Wayne County worker charged in house scheme thanks to intrepid neighbor

- A Wayne County employee is off the job and charged with a crime.

She's accused in a property transfer scheme and it was all uncovered with the help of a suspicious neighbor.

A stack of paperwork represents hours of investigative work into an alleged house theft of sorts in Detroit. It began in the spring with a mountain of trash on the curb of 690 Burlingame and a scrapper.

"He was out there digging in the mess, I said who are you are where did you come from," said Tinesha Leverette, whistleblower. "And who called you."

A question that was answered when Donna White, the woman in the passenger seat of this van driving away from FOX 2 cameras, pulled up to the same house.

"And she said I have the deed to the house," Leverette said. "I said you have the deed to the house? And I said to myself that don't even smell right."

With that, Tinesha Leverette was on a mission.

"The next morning at 8:05 I was down at the register of deeds office," she said.

And here's what she came away with.

"It was a transfer of deed from Edwina White to Donna White," she said.

Edwina White owned 690 Burlingame until she died. But despite sharing a last name, she never even knew Donna White,  the new owner. So Leverette dug deeper.
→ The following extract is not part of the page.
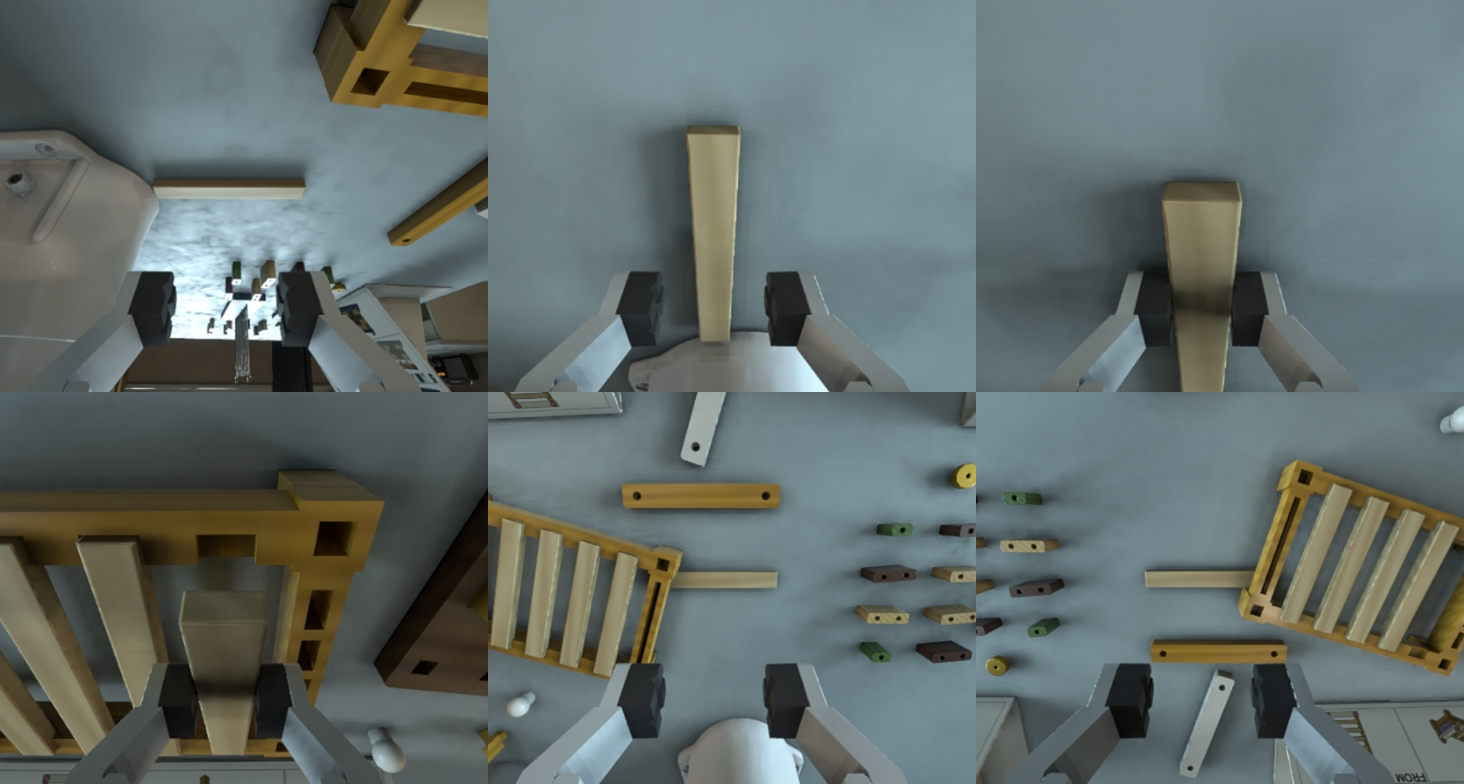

"I bought the certified copy of the death certificate," she said. "And so with that, I was able to contact the prosecutor’s office and say listen that is a fraudulent deed. There is no way it could have been executed by Edwina White in December when she passed in September."

She had found a smoking gun of sorts but it didn't end there. Prosecutors said Donna White had help from a county official. In addition to being signed after her death, the documents showed two very different signatures from Edwina White, but were notarized by Felecia Tyler.

Tyler didn't answer and Donna White drove away in her van but both face felony charges, with White looking at a maximum of 14 years if convicted. 

Now this whole alleged scheme was uncovered by someone who lives in the neighborhood. Which begs the question, why would they spend their own time, their money pulling this paperwork when they are not a detective, not getting paid to do this. The truth is they've had their eye on the property for some time.

But they wanted to do it the legal way.

"Absolutely," she said. "I have not made any qualms about the fact that I would like to buy that house."

And now she might get her wish and she's pretty confident the former homeowner is smiling down on the whole situation.

"She is probably saying 'Good." She was a good neighbor," Leverette said. "And I do miss her."